I’m sure I seem unbelievably cynical here, but that’s where I got by working in finance, where I saw first-hand how manipulative and manipulated mathematical modeling can become. And there’s no reason at all such machinations wouldn’t translate to the world of big data or climate modeling.

Climate research

Speaking of climate modeling: first, it annoys me that people are using my “distrust the experts” line to be cast doubt on climate modelers.

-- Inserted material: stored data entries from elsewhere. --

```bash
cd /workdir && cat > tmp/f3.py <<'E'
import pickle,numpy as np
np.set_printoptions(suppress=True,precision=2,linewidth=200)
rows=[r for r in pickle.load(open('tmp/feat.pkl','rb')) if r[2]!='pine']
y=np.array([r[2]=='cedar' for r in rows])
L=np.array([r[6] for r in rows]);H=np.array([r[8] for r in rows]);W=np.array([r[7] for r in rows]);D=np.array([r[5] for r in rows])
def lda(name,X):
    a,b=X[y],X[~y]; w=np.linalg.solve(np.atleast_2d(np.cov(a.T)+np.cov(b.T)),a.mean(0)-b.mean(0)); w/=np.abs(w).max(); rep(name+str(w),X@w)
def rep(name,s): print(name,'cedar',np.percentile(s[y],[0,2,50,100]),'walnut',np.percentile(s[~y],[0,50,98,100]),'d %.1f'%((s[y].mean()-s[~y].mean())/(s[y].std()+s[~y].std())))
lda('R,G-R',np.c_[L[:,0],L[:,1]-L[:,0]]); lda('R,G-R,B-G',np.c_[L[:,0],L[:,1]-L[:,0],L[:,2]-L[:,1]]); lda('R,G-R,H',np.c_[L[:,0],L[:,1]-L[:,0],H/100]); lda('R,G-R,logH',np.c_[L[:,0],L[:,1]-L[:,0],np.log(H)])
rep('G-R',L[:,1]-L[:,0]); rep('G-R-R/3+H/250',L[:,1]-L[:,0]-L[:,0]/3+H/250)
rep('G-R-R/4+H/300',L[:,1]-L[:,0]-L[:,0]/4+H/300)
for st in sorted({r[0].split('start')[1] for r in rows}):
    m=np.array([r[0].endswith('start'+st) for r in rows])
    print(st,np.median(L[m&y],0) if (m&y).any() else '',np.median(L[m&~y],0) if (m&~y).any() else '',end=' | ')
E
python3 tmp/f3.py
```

People: I’m not asking you to simply be skeptical, I’m saying you should look into the models yourself! It’s the difference between sitting on a couch and pointing at a football game on TV and complaining about a missed play and getting on the football field yourself and trying to figure out how to throw the ball. The first is entertainment but not valuable to anyone but yourself. You are only adding to the discussion if you invest actual thoughtful work into the matter.

To that end, I invited an expert climate researcher to my house and asked him to explain the climate models to me and my husband, and although I’m not particularly skeptical of climate change research (more on that below when I compare incentives of the two sides), I asked obnoxious, relentless questions about the model until I was satisfied. And now I am satisfied. I am considering writing it up as a post.

As an aside, if climate researchers are annoyed by the skepticism, I can understand that, since football fans are an obnoxious group, but they should not get annoyed by people who want to actually do the work to understand the underlying models.

Another thing about climate research. People keep talking about incentives, and yes I agree wholeheartedly that we should follow the incentives to understand where manipulation might be taking place. But when I followed the incentives with respect to climate modeling, they bring me straight to climate change deniers, not to researchers.

Do we really think these scientists working with their research grants have more at stake than multi-billion dollar international companies who are trying to ignore the effect of their polluting factories on the environment? People, please. The bulk of the incentives are definitely with the business owners. Which is not to say there are no incentives on the other side, since everyone always wants to feel like their research is meaningful, but let’s get real.

Scientific translators

I like this idea Stephanie comes up with:

Some sociologists of science suggest that translational “experts”–that is, “experts” who aren’t necessarily producing new information and research, but instead are “expert” enough to communicate stuff to those not trained in the area–can help bridge this divide without requiring everyone to become “experts” themselves. But that can also raise the question of whether these translational experts have hidden agendas in some way. Moreover, one can also raise questions of whether a partial understanding of the model might in some instances be more misleading than not looking into the model at all–examples of that could be the various challenges to evolution based on fairly minor examples that when fully contextualized seem minor but may pop out to someone who is doing a less systematic inquiry.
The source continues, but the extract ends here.